Three Views on Profit
By Randall Holcombe • Tuesday December 15, 2009 12:25 PM PST •
My semester is over and I’ve just turned in my grades. One of the courses I taught this term was “History of Economic Ideas,” and one of my final examination questions asked students to compare the views of Karl Marx and Joseph Schumpeter with the Marshallian-neoclassical view on profit. These views are very relevant to the way people assess the workings of a market economy today.
Marx, building on a labor theory of value, believed that the value of goods is equal to the value of the labor used to produce them. Therefore, if all of the revenue from the sale of goods does not go to the laborers, they are not paid their full value. Profit was obtained only by exploiting labor, which capitalists were able to do because they controlled the jobs. They paid labor less than it was worth, and kept the difference as profit.
Marx was a supporter of unions, because unions could give workers some collective power to limit their exploitation. Legislation like the proposed “card check” to extend union representation, and the ceding of substantial shares of GM and Chrysler to the UAW are some examples of Marx’s ideology at work. Although his brand name rarely is attached to the selling of his ideas, those ideas remain current today.
In the Marshallian-neoclassical view, which characterizes modern mainstream economics, competitive equilibrium is the benchmark for economic efficiency, and profit (beyond a normal profit to keep firms in business) is a sign of inefficiency. Profit results either from markets being out of equilibrium, which is inefficient, or from monopoly power of firms, which also is inefficient.
Thus, antitrust laws are employed to limit firms’ monopoly power, mergers are closely scrutinized, and anti-competitive behavior of firms is in general illegal. Profits are undesirable because, in this view, profits signal inefficiency.
While both the Marxist and Marshallian-neoclassical views hold profits to be undesirable, Joseph Schumpeter viewed them to be necessary. Schumpeter said profits were the return to successful innovation, and economic progress depends on profits. Profits give entrepreneurs the incentive to innovate, and the profits they earn show the value of that innovation. Without profit there would be no economic progress, and without economic progress there would be no profit.
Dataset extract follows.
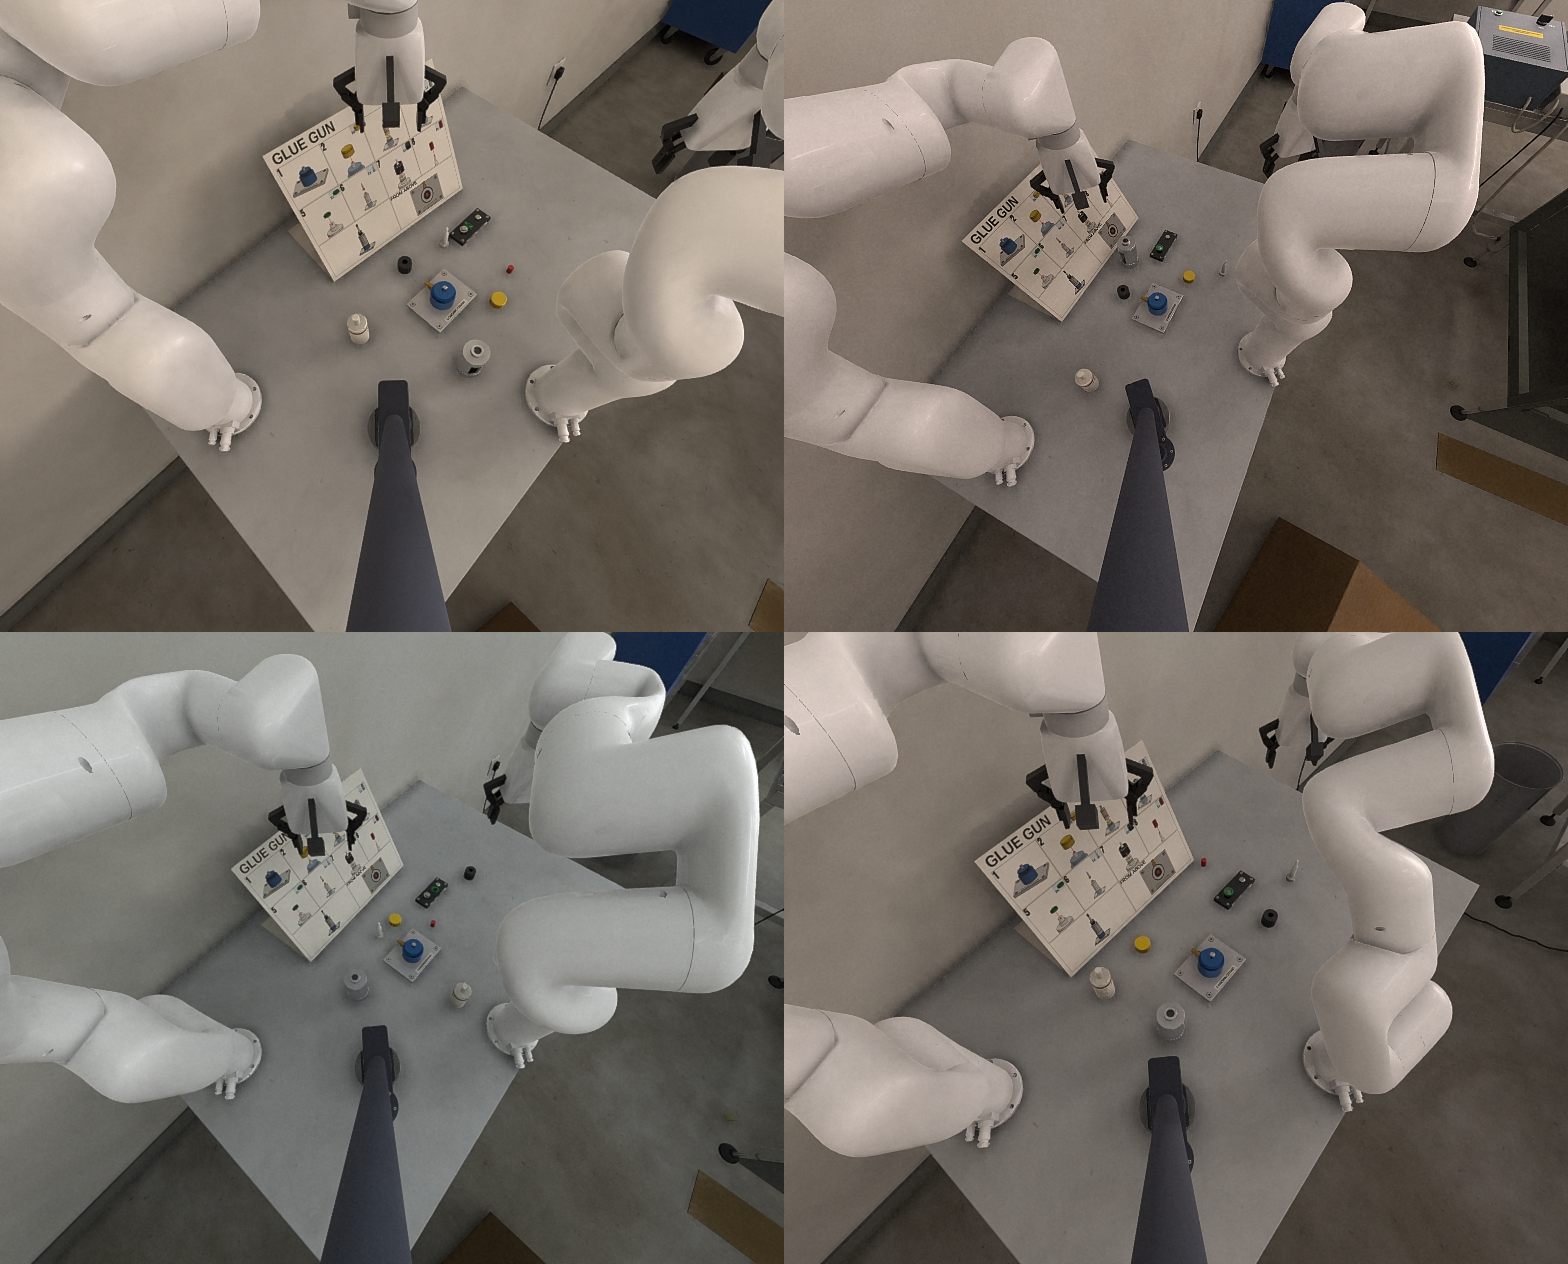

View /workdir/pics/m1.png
Schumpeter described the process as “creative destruction,” as innovation in the form of new goods and new production processes displaces existing goods and existing processes. Profits are a sign of efficiency, because they are the return to innovation that continually improves people’s standard of living. Consider how much better off we are today than people a century ago, or even a decade or two ago. Without profit, that innovation would not occur.
The hostility that mainstream America, and the mainstream media, shows toward profit has a solid academic foundation, but a foundation that ignores the way that economic progress continually makes our lives better. When pundits argue that profits are a sign of inefficiency and exploitation, academics can go back to Marx and Marshall to make the case. But Schumpeter showed that profit is essential. The Industrial Revolution would not have occurred without the ability of entrepreneurs to profit from their innovations.
Marx is a bit outside the mainstream these days, but the neoclassical mainstream in economics provides several reasons for viewing profits undesirably, and that’s the bulk of what our university students get in their economics classes. If this is what we are teaching our students, no wonder they view profits with suspicion, as citizens, as journalists, and as politicians. A larger dose of Schumpeter is needed.